Quelle est alors cette différence qualitative entre clone et cloné puisqu’ils ne sont pas indiscernables ? Est-elle une différence physique ou d’ordre psychique ? Réside-t-elle seulement dans une différence qualitative entre clone et cloné ou bien réside-t-elle aussi, comme nous l’avons vu avec Locke, dans une différence qui relève de l’identité réflexive, personnelle que chacun à de lui-même ?

Chapitre 5 – L’identité comme réplication du même existe-t-elle dans

la nature ?

Si nous avons donc vu que c’est l’identité en tant que réplication, reproduction, reconduction du même dont on croit qu’elle pose problème, qui est en jeu dans le clonage, il s’agit désormais de comprendre si cette réalité que bon nombre prennent pour acquise est seulement vraie. En effet, si l’on croit bien souvent que l’identité du clone envers le cloné est au centre du débat sur le clonage humain, en cela que le clone ne saurait se construire s’il est identique à un autre être, c’est que l’on pose d’abord pour établi qu’une telle identité existe, et rien n’est moins sûr comme nous l’avons vu précédemment, et ensuite, parce qu’on pose qu’elle est dommageable, ce qui en réalité d’une part s’avère faux, mais d’autre part, cache un présupposé de taille. Analysons ici pour commencer en quoi cette identité supposée ne fait que partie du « mythe » du clone véhiculé par l’imaginaire humain. En effet, l’identité parfaite attribuée au clone, cette mêmeté, cette réplication du même existe-elle ? La nature crée-t-elle du même, de l’identique au sens qualitatif, reproduisant un être qui serait absolument et en tout point identique à un autre, dans absolument toutes ces propriétés ? Ou bien n’est-ce là qu’une chose pensable lors d’expériences de pensée, cette identité comme mêmeté ne s’appliquant qu’aux objets de la pensée, comme les triangles égaux, les cercles identiques ? En effet, si la question se pose, c’est bien parce qu’originairement, le clonage humain n’était qu’une expérience de pensée : dès lors, il s’agit de savoir si l’identité alors pensée existe ou non dans les faits, dans le monde concret. L’identité entre les clones ne serait-elle pas plutôt qu’un simple « raccourci de la pensée » comme le suggère Vegger ?

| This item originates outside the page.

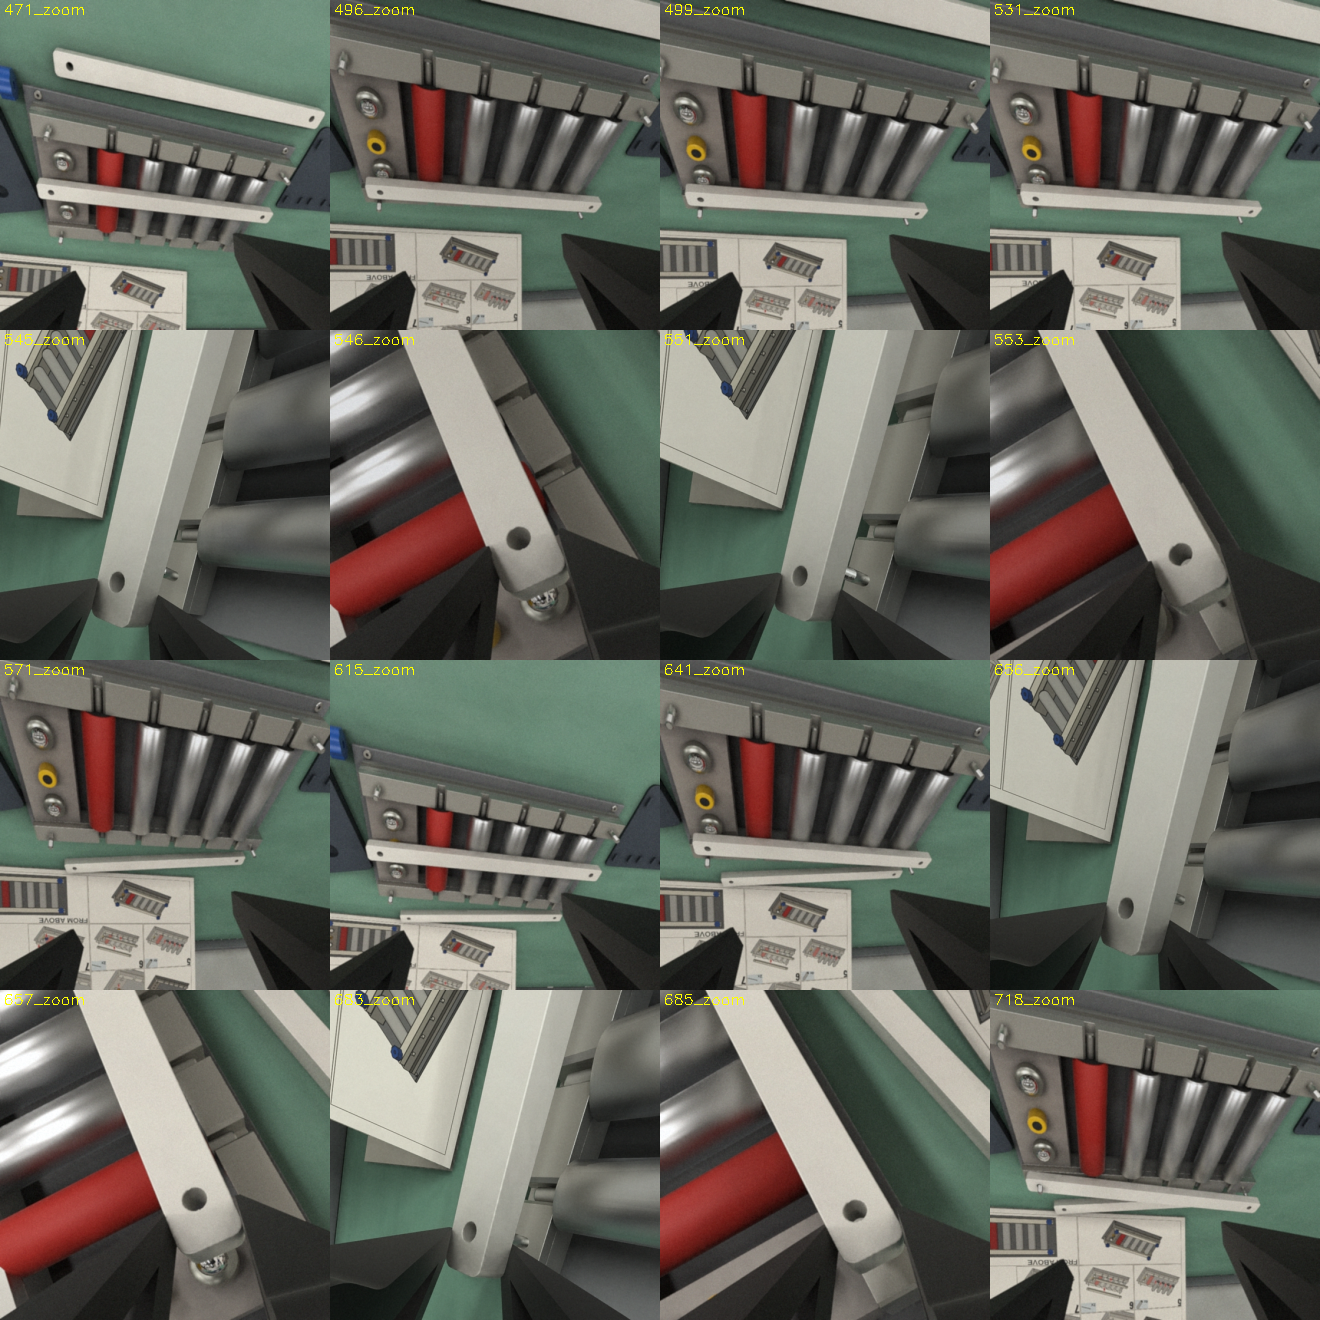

N’est-elle alors qu’une expérience de pensée, qui ne s’appliquerait qu’aux objets de la pensée, comme un triangle ou un cercle ? En effet, comme le remarque Vegger : « L’identité qualitative, si le principe des indiscernables est vrai, est un idéal. Or ce principe, que Leibniz fondait sur des considérations métaphysiques peut être considéré comme une loi de l’expérience. Les "deux gouttes d’eau" de la locution populaire ne sont identiques que si on ne leur demande pas autre chose que d’être des gouttes d’eau. Tous les objets de notre expérience sont dans le même cas, parfois identiques pour une expérience rapide et superficielle, c'est-à-dire identiques en apparence, identiques en ce qu’ils peuvent recevoir la même dénomination, mais seulement semblable si on les considère plus attentivement. L’identité qualitative est donc une conception de l’esprit simplement suggérée par l’expérience. »150

Pour répondre, nous commencerons par analyser si le clone est bien la « photocopie » du cloné, puisqu’il est sensé être génétiquement le même, pour ensuite nous demander si cela signifie alors qu’une identité psychologique peut être elle aussi de mise, puisqu’un des grands

fantasmes du clonage serait de recréer des scientifiques éminents ou de reproduire un enfant perdu afin de le retrouver tel qu’il était. Mais alors, nous verrons que derrière de tels désirs et cette idée de xerox copy se profile en réalité un présupposé, celui selon lequel les gènes nous détermineraient, « nous », c’est à dire aussi bien notre corps, que notre esprit voire notre futur.